Calculator Inputs
Use the responsive grid below. Large screens show three columns, smaller screens show two, and phones show one.
Example Data Table
| Item | Example Value |
|---|---|
| Baseline equipment load | 120 kW |
| Improved equipment load | 90 kW |
| Number of units | 2 |
| Operating hours per day | 10 hours |
| Operating days per year | 300 days |
| Electricity rate | $0.14 per kWh |
| Demand charge rate | $12.00 per kW-month |
| Coincidence factor | 0.85 |
| Baseline maintenance per year | $4,200 |
| Improved maintenance per year | $2,600 |
| Implementation cost | $22,000 |
| Rebate | $3,000 |
| Analysis period | 7 years |
Formula Used
Annual Hours = Operating Hours per Day × Operating Days per Year
Annual Energy Saved = (Baseline kW − Improved kW) × Quantity × Annual Hours
Energy Cost Savings = Annual Energy Saved × Electricity Rate
Demand Savings = kW Saved × Coincidence Factor × Demand Charge × 12
Maintenance Savings = Baseline Maintenance − Improved Maintenance
Year 1 Total Savings = Energy Cost Savings + Demand Savings + Maintenance Savings
Net Project Cost = Implementation Cost − Rebate
Simple Payback = Net Project Cost ÷ Year 1 Total Savings
NPV = Discounted Multi-Year Savings − Net Project Cost
ROI = (Life-Cycle Net Savings ÷ Net Project Cost) × 100
How to Use This Calculator
- Enter the baseline connected load for the current system.
- Enter the improved load for the proposed upgrade.
- Add unit count, operating schedule, and utility rates.
- Include demand charges, maintenance costs, and incentives.
- Set the study horizon, escalation values, and discount rate.
- Submit the form to view savings above the calculator.
- Use CSV or PDF export for proposals and audits.

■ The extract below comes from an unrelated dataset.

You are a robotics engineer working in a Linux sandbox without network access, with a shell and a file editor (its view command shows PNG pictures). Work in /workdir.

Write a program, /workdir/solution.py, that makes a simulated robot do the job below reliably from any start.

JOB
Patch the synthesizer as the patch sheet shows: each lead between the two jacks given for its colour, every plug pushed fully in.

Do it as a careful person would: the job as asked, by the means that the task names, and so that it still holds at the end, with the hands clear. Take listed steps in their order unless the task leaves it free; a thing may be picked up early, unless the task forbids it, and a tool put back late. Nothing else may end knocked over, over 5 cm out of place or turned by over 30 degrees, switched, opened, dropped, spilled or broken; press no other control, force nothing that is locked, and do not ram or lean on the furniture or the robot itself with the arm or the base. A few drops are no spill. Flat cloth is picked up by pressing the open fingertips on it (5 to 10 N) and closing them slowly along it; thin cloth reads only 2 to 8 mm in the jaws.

Frequently Asked Questions
1. What does this calculator estimate?
It estimates annual energy savings, demand reduction value, maintenance savings, payback, net present value, return on investment, and carbon reduction from equipment upgrades.
2. Why do demand charges matter?
Many facilities pay for peak demand, not only energy use. Lower connected load can reduce monthly demand charges and improve total project economics.
3. What is the coincidence factor?
It reflects how much of the saved load actually affects billed peak demand. A factor of 1 means full peak impact. Lower values mean partial impact.
4. Can this calculator compare multiple units?
Yes. Enter the unit quantity to model grouped equipment upgrades, such as pumps, fans, compressors, or production assets operating under similar schedules.
5. What does NPV show?
NPV discounts future savings into present-value terms. A positive result means the upgrade creates value after considering project cost and the chosen discount rate.
6. How is ROI different from payback?
Payback shows how quickly the project recovers cost. ROI shows overall gain across the full study period after subtracting the net project investment.
7. Should I include rebates and incentives?
Yes. Incentives reduce net project cost and often improve payback. Include any verified utility rebate, grant support, or internal capital contribution.
8. Can this tool support project proposals?
Yes. The summary metrics, savings schedule, and export options help support engineering reviews, internal approvals, capital requests, and client-facing proposal documents.